Nach nunmehr dem dritten Buch aus der edition erdmann im Marix-Verlag muss ich definitiv jeden vor diesen Büchern warnen, der von neu herausgegebener alter Reiseliteratur eine minimale editorische Sorgfalt erwartet. Bougainvilles Bericht enthält ein schludriges Vorwort mit Falschinformationen; Wallace‘ Reise- und Forschungsbericht bibliografiert mangelhaft und ist unsorgfältig mit einer OCR-Engine eingelesen, aber nicht von Menschenauge Korrektur gelesen worden. Auch dieser Band ‚Sven Hedin‘ kommt seiner Informations- und Sorgfaltspflicht gegenüber dem Leser / Konsumenten nur ungenügend nach. Wenn es heisst:
Umso verpflichtender ist es für die Edition Erdmann, gemäß ihren Prinzipien diesen Meilenstein der Reiseliteratur möglichst authentisch zu präsentieren. Deshalb bietet ihn die vorliegende Version in demselben Wortlaut, in dem er von 1910 an einbändig beziehungsweise von 1919 an zweibändig bei F. A. Brockhaus gedruckt worden war – das heißt: in einem Gepräge, das mit den Zielen Sven Hedins nach des Verfassers eigenem Bekunden besser übereinstimmt als das Original. [S. 309. – Der letzte Satz bezieht sich auf in der deutschen Version vorgenommene Kürzungen v.a. geologischer Auslassungen, die sich im schwedischen Original noch fanden. Hedins Ziel bei seinen Büchern war tatsächlich eine hohe Publikumsaufmerksamkeit – er finanzierte sich und seine Reisen durch den Verkauf seiner Reiseberichte. – P.H.]
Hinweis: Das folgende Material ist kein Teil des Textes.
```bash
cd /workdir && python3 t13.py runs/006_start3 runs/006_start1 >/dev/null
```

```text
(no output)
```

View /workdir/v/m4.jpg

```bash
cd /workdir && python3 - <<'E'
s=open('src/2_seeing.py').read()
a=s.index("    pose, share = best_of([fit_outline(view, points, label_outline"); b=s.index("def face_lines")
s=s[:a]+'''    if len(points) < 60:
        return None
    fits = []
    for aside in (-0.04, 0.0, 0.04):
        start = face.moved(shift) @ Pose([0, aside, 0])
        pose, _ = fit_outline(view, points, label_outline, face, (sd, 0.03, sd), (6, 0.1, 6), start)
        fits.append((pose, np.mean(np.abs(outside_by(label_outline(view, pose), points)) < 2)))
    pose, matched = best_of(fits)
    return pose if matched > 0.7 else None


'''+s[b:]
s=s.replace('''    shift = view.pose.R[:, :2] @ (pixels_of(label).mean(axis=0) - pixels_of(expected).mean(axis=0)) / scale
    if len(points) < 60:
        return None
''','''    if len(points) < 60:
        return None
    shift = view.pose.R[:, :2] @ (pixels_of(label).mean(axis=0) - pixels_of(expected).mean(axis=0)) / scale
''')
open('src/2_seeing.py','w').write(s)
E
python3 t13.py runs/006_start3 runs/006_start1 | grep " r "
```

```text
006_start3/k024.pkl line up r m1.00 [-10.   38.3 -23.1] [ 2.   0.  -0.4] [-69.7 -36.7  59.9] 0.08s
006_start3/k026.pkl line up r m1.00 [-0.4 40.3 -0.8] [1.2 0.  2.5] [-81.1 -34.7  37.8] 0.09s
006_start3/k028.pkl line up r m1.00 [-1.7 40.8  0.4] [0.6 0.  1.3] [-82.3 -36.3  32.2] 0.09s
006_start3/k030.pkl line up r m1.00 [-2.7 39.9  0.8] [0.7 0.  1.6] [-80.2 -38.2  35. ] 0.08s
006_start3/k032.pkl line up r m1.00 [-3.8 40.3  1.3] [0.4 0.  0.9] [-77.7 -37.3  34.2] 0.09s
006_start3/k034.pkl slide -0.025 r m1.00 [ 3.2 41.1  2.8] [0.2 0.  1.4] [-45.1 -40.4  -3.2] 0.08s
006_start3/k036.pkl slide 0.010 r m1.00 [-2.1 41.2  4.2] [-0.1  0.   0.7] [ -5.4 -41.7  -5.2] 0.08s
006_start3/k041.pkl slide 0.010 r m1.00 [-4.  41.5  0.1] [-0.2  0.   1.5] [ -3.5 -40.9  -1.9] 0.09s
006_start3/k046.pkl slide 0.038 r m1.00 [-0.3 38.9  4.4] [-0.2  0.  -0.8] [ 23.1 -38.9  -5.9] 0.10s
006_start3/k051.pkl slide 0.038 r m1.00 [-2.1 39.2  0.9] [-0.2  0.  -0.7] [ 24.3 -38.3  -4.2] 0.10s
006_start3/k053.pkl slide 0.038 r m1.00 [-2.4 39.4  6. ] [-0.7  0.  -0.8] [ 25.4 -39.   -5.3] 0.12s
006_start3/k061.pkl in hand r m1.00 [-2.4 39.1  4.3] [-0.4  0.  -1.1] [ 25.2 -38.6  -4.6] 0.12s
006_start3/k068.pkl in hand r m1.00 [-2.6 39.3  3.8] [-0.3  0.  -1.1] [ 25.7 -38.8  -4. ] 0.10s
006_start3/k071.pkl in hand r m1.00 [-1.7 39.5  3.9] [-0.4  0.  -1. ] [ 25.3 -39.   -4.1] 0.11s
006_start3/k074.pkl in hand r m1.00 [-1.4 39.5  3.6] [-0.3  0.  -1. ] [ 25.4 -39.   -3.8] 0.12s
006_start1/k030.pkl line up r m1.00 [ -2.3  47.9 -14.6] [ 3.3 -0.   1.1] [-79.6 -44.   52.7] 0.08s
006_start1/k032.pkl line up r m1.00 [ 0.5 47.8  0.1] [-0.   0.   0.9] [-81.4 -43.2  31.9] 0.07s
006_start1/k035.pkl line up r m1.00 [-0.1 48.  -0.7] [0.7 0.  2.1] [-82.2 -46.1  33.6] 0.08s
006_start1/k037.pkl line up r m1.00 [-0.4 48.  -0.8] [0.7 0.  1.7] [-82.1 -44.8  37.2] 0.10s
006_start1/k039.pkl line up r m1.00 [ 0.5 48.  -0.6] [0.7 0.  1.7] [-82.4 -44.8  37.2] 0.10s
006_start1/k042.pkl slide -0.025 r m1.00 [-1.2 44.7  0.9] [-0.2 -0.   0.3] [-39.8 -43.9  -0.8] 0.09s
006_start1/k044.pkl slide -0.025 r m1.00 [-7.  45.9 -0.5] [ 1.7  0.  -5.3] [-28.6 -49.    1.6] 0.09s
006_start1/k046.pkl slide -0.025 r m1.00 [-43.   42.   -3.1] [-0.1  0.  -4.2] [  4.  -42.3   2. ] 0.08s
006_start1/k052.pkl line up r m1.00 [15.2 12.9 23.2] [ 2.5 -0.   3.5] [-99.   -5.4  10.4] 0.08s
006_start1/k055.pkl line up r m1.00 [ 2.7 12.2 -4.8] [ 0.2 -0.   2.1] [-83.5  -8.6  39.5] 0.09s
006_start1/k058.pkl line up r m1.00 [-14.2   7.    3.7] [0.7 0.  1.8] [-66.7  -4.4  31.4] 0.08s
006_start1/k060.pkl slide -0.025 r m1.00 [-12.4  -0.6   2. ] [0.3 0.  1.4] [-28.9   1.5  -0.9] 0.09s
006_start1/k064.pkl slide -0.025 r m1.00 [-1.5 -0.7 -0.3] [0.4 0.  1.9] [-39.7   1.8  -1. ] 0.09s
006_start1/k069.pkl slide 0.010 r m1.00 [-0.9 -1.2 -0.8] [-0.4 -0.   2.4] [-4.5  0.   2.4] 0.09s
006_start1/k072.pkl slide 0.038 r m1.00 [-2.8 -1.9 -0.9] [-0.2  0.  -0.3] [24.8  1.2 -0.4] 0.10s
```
so klingt das hochtrabend und vielversprechend, ist aber nichtssagend, weil keinem Leser nun sofort klar sein wird, was er tatsächlich in Händen hält. Das merkt er erst nach der Lektüre des Textes. Dieses Buch unterschlägt ganz einfach die zweite Hälfte des Reiseberichts: Durch Asiens Wüsten ist offenbar nach der zweibändigen Ausgabe gedruckt worden – und der zweite Band fehlt! Der Bericht bricht mitten in den Vorbereitungen zu einer weiteren Expedition ganz einfach ab. Man kann editorische Authentizität auch so interpretieren…
Ansonsten wäre der Text gar nicht uninteressant. Hedin war der erste Europäer, der die Wüsten, Täler und Seen jenes Teils des Dachs der Welt bereiste, das die südwestliche Grenze des heutigen China darstellt. Die Region war schon zu jener Zeit umstritten, indigende Völker stritten sich mit Russen und Chinesen um die Herrschaft; und Hedins Expedition war nicht ungefährlich.
Die grösste Gefahr allerdings brachte er selber über sich: Indem er leichtfertig einem seiner angeheuerten Führer vertraute, wagte er sich mit zu wenig Wasser an die Durchquerung der Wüste. Seine Begleiter, seine Kamele und sein Hund verdursteten; nur er und ein Diener überlebten. Die Schilderung, wie Hedin mehr als halbverdurstet einen Bach findet, zuerst sich selber satt trinkt, und dann überlegt, wie er dem zurückgebliebenen Diener Wasser bringen könne, sich schliesslich auf seine schwedischen Patentstiefel besinnt, diese füllt, mit den Ösen an einen Spatenstiel hängt und so zu seinem Diener trägt, hat zu Hedins Zeiten Kult-Charakter erreicht.
Ansonsten lässt sich zum Bericht dieses schwedischen Abenteurers wenig sagen – es ist ja auch nur die Hälfte vorhanden. Hedin scheint vor nichts zurückzuschrecken und verfügte offenbar auch über ein grosses Talent für Sprachen, was ihm erlaubte, rasch mit den indigenen Völkern Kontakt aufzunehmen. Für heutige Lesegewohnheiten weist das Buch allerdings immer noch viel zu viele Schilderungen von geologischen und geografischen Einzelheiten auf. Keine Leseempfehlung also – vor allem natürlich auf Grund der Tatsache, dass wir in der Ausgabe der edition erdmann nur einen halben Bericht vor uns haben.